Overall, the Federal Reserve is determined to push the borrowing costs beyond the ‘neutral zone of about 2.5%. In this zone, rates do not juice or slow the economy into a ‘restrictive zone’ that might dampen consumer demand. The Fed benchmark interest rate is about 3% to 3.25%. Experts expect it to cross the 4% mark by the end of 2022, where it will hit the restrictive zone.

The borrowing costs rate does not directly control loans and mortgage rates but impacts how financial institutions like banks pay to borrow. Hence, it determines the broad loan pricing. Powel explained that the Federal Reserve is not near the optimal policy target. Thus, they will not hold back on raising interest rates. Yet, the housing market that is very sensitive to interest rate hikes showcases that the approach is bearing results.

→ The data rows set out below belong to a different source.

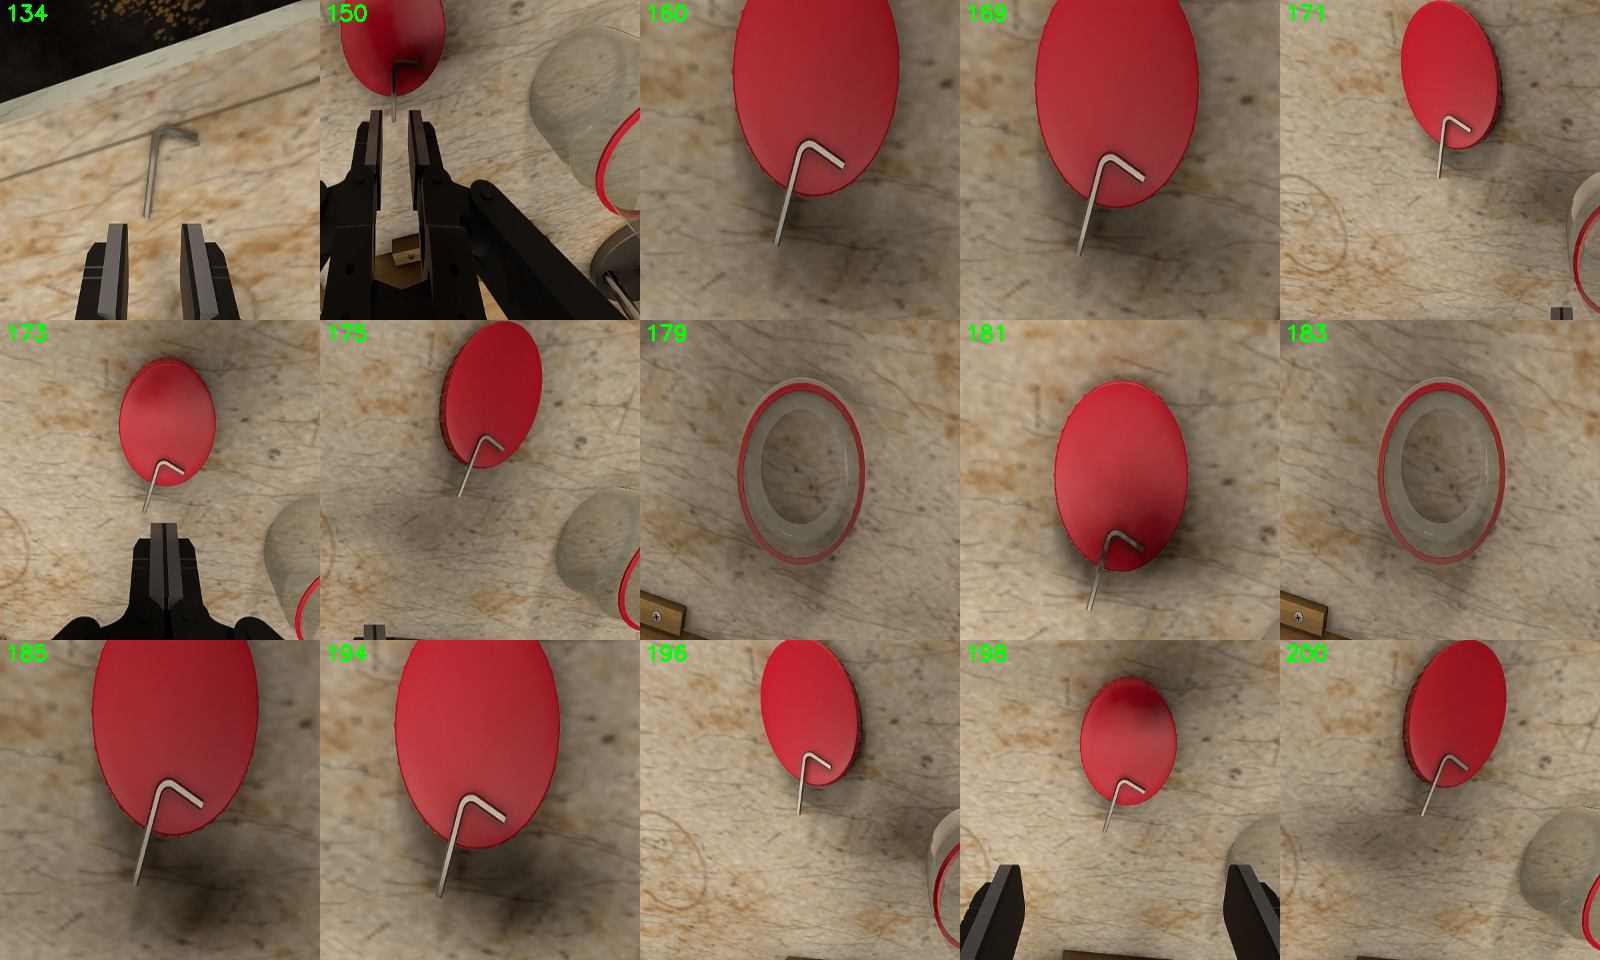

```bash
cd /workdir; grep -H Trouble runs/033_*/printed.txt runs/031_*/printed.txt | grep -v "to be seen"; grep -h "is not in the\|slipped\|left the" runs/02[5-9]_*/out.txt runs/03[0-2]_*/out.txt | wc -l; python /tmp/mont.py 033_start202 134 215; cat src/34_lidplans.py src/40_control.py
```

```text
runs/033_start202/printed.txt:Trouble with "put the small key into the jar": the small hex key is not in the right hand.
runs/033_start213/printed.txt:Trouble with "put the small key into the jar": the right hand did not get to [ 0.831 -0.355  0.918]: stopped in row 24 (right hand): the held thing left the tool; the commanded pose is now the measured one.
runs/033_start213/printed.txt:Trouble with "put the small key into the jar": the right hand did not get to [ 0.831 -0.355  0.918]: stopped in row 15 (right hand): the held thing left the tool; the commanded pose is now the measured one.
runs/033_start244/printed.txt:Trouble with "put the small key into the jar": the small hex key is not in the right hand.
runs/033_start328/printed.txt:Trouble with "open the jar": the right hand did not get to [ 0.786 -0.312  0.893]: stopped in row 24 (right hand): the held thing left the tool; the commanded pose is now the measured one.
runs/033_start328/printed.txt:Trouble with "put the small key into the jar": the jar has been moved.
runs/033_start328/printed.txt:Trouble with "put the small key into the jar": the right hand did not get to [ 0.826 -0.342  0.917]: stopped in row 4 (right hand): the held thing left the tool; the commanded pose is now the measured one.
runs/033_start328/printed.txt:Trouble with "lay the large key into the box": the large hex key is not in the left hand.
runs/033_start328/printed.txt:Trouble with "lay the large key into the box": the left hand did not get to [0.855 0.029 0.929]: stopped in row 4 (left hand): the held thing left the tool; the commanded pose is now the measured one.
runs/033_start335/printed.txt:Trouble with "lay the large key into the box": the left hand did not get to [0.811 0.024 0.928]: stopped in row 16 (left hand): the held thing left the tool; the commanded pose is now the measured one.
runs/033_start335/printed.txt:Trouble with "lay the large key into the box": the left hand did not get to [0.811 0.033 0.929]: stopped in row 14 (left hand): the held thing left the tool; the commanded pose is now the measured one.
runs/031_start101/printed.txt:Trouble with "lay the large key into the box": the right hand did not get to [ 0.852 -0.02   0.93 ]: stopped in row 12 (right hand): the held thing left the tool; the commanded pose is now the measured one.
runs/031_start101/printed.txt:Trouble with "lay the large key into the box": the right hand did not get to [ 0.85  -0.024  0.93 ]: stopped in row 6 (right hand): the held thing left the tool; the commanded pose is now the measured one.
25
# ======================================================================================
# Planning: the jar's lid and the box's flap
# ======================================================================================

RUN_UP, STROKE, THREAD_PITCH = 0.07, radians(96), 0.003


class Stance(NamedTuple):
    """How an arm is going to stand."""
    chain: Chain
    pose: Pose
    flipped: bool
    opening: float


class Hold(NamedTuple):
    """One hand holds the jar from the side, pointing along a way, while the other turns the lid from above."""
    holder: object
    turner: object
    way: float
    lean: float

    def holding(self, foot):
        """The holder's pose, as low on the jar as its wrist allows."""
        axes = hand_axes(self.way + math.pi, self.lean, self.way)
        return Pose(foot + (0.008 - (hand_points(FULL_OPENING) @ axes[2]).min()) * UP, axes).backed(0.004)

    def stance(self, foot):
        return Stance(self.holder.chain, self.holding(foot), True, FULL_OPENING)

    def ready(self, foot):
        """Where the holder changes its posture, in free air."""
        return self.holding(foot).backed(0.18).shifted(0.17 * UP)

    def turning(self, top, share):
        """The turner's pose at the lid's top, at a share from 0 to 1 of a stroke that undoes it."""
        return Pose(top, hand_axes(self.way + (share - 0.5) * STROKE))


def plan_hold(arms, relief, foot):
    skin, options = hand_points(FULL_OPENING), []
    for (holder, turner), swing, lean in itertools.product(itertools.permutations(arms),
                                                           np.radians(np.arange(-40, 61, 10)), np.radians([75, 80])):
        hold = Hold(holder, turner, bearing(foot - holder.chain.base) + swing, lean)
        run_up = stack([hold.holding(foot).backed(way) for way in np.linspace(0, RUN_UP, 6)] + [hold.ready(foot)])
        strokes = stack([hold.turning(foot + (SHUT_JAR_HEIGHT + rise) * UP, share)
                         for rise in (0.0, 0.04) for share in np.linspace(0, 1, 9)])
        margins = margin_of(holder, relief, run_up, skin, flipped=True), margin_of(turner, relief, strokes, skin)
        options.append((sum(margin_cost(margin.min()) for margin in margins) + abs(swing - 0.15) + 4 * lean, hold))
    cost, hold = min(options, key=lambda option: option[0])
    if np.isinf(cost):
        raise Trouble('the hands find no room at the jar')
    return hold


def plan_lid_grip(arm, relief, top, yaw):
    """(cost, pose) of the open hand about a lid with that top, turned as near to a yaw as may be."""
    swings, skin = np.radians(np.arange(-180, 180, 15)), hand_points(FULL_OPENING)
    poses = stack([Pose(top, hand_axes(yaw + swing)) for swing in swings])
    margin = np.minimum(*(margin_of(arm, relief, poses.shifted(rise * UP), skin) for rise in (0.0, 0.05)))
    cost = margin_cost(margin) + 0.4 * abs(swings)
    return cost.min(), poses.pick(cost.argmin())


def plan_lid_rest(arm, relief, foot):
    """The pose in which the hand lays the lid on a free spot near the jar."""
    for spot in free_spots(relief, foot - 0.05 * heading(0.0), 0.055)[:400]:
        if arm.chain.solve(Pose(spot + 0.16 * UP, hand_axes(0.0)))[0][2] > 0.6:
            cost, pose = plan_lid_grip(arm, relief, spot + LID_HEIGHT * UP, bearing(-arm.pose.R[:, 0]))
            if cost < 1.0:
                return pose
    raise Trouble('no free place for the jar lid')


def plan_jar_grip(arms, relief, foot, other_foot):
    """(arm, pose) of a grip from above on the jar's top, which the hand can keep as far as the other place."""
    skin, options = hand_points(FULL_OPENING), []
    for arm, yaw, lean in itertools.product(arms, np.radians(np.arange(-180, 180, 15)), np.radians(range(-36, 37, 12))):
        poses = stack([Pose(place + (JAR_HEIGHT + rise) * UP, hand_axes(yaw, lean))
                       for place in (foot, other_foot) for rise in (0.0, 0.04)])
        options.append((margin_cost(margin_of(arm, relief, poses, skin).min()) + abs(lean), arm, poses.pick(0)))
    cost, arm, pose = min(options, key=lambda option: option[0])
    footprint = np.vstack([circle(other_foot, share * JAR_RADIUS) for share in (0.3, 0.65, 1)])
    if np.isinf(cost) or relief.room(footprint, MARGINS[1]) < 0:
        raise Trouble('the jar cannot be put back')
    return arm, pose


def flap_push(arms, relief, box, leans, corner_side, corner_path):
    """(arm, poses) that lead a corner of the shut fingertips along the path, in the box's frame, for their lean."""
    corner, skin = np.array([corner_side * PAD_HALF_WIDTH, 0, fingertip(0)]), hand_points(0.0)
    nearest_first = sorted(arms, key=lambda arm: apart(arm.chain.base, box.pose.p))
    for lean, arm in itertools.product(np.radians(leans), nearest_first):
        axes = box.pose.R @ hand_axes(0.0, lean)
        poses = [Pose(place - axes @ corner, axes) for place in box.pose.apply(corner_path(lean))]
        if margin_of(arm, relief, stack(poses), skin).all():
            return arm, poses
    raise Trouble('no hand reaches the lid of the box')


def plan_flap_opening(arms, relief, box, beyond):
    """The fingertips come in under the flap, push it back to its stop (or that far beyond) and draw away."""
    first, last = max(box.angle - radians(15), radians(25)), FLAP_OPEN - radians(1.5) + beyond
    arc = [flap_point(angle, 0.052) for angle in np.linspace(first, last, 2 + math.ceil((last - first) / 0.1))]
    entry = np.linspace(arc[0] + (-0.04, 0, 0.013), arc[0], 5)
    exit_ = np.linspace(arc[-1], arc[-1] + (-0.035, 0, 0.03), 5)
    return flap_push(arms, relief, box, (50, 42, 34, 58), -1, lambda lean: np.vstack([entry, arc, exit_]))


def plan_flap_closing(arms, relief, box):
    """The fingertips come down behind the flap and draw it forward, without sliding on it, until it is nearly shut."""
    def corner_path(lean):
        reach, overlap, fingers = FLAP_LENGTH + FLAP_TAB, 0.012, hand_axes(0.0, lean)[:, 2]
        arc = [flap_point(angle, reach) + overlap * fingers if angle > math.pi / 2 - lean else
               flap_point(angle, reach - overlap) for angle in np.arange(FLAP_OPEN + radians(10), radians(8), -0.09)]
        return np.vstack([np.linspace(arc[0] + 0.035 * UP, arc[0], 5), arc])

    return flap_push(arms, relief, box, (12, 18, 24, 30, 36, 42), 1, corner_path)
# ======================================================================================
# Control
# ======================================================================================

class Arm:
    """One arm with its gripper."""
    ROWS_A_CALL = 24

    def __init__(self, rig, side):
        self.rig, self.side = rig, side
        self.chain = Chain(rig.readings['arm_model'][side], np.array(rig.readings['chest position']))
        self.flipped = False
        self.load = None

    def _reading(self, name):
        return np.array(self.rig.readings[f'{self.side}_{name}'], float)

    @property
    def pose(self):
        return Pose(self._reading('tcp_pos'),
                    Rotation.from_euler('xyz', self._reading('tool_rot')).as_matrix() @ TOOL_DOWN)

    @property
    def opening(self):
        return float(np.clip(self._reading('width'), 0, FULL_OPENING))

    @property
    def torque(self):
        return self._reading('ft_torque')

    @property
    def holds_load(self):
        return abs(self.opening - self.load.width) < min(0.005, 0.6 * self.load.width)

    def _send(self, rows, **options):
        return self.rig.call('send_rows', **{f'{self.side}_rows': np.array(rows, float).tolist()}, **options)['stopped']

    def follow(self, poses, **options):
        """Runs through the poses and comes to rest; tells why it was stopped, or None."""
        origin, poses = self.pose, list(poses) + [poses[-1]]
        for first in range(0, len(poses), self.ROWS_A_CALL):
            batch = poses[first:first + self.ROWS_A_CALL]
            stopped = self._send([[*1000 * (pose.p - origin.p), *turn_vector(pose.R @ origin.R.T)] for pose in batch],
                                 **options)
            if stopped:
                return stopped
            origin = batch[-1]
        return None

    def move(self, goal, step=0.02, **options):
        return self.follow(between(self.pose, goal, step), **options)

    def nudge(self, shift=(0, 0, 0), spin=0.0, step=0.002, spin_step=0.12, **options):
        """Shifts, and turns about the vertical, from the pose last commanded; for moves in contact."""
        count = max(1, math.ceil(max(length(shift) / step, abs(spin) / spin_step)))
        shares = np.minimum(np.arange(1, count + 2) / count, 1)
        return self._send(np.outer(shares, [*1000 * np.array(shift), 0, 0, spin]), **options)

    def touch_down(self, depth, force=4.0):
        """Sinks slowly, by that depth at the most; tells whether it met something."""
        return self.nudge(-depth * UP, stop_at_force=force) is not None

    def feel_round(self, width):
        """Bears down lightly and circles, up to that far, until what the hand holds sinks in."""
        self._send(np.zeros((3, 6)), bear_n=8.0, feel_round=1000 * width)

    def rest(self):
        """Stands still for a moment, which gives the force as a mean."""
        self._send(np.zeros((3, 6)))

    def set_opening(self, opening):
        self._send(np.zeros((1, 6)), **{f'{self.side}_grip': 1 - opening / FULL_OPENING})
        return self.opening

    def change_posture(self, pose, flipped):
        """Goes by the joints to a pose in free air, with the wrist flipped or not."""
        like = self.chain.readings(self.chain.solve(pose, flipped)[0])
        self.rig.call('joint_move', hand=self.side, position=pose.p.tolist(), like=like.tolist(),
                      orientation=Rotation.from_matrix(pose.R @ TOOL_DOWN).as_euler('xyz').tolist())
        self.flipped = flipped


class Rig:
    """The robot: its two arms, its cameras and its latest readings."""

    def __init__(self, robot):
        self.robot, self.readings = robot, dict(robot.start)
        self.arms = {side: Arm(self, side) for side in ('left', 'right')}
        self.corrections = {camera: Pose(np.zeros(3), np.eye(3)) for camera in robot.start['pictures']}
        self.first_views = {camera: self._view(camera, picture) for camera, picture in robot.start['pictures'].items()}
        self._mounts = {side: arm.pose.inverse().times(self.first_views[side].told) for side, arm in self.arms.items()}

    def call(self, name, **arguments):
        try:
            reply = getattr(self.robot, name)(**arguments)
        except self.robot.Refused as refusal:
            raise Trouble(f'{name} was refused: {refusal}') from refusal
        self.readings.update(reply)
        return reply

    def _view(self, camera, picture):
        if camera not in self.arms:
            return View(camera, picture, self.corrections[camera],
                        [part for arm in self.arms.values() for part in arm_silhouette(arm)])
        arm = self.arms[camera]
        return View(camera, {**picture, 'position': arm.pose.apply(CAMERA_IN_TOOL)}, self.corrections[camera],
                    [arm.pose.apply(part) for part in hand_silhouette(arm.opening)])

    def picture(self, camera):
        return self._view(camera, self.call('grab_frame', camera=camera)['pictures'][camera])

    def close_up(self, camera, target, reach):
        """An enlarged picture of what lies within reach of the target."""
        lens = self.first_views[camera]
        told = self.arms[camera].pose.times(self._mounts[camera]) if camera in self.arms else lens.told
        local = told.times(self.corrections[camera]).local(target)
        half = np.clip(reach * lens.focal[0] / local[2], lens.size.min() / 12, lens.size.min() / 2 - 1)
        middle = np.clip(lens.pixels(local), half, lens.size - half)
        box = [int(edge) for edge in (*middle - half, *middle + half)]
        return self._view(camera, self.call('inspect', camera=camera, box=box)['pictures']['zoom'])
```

Generally, mortgages have considerably increased in the past months, and the recent announcement might even increase mortgage rates further. For instance, the interest for the 30-year fixed mortgage spiked by 6% for the first time since 2012. For that reason, market analysts and Fed watchers are wary of what the latest economic projection represents. The Fed economic projection was at 1.7% in June 2022 but plunged by 0.2% in September.

Experts are concerned that the inflation rate will retain its record-high levels throughout 2022. On the other hand, the Federal Reserve inflation rate gauge has dropped from 6.3% in July to 5.4% in September. Thus, the Fed presumes a one-half basis point interest hike in the final two months of 2022 and a 0.75 basis point hike in the October announcement. Above all, they predict further rate hikes in 2023 before slowing it in 2024. All in all, the Fed officials will make the final announcements during their next meeting.